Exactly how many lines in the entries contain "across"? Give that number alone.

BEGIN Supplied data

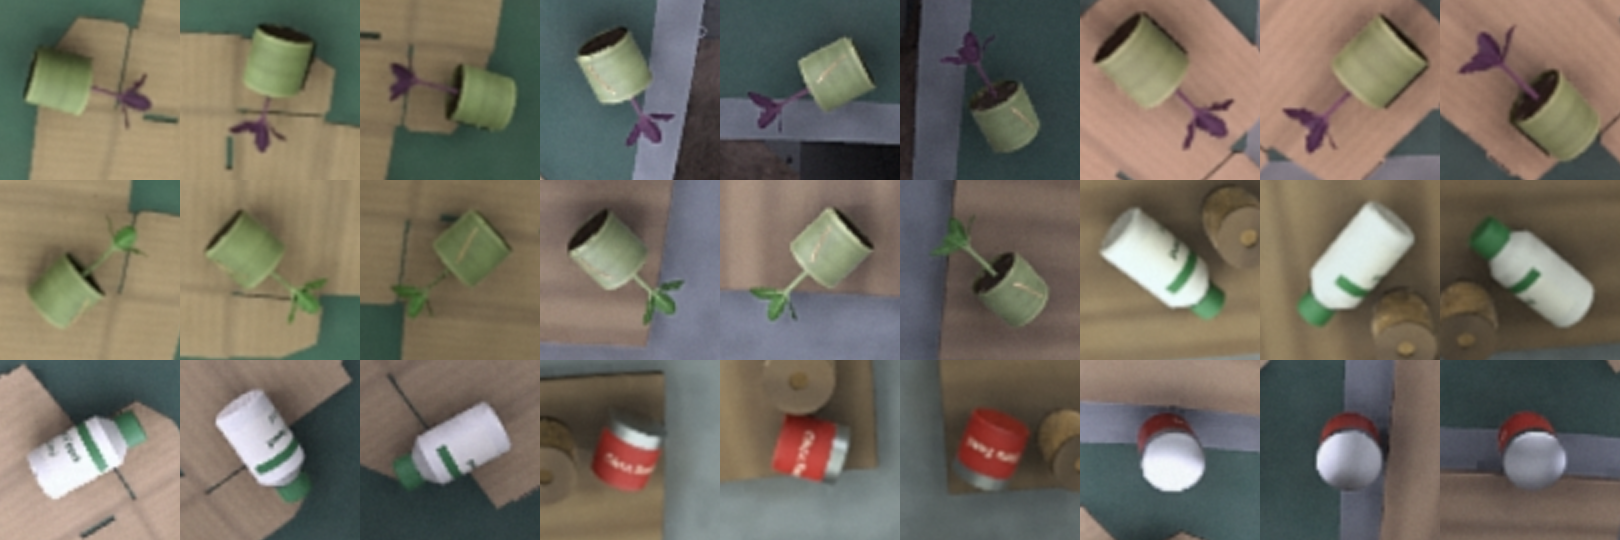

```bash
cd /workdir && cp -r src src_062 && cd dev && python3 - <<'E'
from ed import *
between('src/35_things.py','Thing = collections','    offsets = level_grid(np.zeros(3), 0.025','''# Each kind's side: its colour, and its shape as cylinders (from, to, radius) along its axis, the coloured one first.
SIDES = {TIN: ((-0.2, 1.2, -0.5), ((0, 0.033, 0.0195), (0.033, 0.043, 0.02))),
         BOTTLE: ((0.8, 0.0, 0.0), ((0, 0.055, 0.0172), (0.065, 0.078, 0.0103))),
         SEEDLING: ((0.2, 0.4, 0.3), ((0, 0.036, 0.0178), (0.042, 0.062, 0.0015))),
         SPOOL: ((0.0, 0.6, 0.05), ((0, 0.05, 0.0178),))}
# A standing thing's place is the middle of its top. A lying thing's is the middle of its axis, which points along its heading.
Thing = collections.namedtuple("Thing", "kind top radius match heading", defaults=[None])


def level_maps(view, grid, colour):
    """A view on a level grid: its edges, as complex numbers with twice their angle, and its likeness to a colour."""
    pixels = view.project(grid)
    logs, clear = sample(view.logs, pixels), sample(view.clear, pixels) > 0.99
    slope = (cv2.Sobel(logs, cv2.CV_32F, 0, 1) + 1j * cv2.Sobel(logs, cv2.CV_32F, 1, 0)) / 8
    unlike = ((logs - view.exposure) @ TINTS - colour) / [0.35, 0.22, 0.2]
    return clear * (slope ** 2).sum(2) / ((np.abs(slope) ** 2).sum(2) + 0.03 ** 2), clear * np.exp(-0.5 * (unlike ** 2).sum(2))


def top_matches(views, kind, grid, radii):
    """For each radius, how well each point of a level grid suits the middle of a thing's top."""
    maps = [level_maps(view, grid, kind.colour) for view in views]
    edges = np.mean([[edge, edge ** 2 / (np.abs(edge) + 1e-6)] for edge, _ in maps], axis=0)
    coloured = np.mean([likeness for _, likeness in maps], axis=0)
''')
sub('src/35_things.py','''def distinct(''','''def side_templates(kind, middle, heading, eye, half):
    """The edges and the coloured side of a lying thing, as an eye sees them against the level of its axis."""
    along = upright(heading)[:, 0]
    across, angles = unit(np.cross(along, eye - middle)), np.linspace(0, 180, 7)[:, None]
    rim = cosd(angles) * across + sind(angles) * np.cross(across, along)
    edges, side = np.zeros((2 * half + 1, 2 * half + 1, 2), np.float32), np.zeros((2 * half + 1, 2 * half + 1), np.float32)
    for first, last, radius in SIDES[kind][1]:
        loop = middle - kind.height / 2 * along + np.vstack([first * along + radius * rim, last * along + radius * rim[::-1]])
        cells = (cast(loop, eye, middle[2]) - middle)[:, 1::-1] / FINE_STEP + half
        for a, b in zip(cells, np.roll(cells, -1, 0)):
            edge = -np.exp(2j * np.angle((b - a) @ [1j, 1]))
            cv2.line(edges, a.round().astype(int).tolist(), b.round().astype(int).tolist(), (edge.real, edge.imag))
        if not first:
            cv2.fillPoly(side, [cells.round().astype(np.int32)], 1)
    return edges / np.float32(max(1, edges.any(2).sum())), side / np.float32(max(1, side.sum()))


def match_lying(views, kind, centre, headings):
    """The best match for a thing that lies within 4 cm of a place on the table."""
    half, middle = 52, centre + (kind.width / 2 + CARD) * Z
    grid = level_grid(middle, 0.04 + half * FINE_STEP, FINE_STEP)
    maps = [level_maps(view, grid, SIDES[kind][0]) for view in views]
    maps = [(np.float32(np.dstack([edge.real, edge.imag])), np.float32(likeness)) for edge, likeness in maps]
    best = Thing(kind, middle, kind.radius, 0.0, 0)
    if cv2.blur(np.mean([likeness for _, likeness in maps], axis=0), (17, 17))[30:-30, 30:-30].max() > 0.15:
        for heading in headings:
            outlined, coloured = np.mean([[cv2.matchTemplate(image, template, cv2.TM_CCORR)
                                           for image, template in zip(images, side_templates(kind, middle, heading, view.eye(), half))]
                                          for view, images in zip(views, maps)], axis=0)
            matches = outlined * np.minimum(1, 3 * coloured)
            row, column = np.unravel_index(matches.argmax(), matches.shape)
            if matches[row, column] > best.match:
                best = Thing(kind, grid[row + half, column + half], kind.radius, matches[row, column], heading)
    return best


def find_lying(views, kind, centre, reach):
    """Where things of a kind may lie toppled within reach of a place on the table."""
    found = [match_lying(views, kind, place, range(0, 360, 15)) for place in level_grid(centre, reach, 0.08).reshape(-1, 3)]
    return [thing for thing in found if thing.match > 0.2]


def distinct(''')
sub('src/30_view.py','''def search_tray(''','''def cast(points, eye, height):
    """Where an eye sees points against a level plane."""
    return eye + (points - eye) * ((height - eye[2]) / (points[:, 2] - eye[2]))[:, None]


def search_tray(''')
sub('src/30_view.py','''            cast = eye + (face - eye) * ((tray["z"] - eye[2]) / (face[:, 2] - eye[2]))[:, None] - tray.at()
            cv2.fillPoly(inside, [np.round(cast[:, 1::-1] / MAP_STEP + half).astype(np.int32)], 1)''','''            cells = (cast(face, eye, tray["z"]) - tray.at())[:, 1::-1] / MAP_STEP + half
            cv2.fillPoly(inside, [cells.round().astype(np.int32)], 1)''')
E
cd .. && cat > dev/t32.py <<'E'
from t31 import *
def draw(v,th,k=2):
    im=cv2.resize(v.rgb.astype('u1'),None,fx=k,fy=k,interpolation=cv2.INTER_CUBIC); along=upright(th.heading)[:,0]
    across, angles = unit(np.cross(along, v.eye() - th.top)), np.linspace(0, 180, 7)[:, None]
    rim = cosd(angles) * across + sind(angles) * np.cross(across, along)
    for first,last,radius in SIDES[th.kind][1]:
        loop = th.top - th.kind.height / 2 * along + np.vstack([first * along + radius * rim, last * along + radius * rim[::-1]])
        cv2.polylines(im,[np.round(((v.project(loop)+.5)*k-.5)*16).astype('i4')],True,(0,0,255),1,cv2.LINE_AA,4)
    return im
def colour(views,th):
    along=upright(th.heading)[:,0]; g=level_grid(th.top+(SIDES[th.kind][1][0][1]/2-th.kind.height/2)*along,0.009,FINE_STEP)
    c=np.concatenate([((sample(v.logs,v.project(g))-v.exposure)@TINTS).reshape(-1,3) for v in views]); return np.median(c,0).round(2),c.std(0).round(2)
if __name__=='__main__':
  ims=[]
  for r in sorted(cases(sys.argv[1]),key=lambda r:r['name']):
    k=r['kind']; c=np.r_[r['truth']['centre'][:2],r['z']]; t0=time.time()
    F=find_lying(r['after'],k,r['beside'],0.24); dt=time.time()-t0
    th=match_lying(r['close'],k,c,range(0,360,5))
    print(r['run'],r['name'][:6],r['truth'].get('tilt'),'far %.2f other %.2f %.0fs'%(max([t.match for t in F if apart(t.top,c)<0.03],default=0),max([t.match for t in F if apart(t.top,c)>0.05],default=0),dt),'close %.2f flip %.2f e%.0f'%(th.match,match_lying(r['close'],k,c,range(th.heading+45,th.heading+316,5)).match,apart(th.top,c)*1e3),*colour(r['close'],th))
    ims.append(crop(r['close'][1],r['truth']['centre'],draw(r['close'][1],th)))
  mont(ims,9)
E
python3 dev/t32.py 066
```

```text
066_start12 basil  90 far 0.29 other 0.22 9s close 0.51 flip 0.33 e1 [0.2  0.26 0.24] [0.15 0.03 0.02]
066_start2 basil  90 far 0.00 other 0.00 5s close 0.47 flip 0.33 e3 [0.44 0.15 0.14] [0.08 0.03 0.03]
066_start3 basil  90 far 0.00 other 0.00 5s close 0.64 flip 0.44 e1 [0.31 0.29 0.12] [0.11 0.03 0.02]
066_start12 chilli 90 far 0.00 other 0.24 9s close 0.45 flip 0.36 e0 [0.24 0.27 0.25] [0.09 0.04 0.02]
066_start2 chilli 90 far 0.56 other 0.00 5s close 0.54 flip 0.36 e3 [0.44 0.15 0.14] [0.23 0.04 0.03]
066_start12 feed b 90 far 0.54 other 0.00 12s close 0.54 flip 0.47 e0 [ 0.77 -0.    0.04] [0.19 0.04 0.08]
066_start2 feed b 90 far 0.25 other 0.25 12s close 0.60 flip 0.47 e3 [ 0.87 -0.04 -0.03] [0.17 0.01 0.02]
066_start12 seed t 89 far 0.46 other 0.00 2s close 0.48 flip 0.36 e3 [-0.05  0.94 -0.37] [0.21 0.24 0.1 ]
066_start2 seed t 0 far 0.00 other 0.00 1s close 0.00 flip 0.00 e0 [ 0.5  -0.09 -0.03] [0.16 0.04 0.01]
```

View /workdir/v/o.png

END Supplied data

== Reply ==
4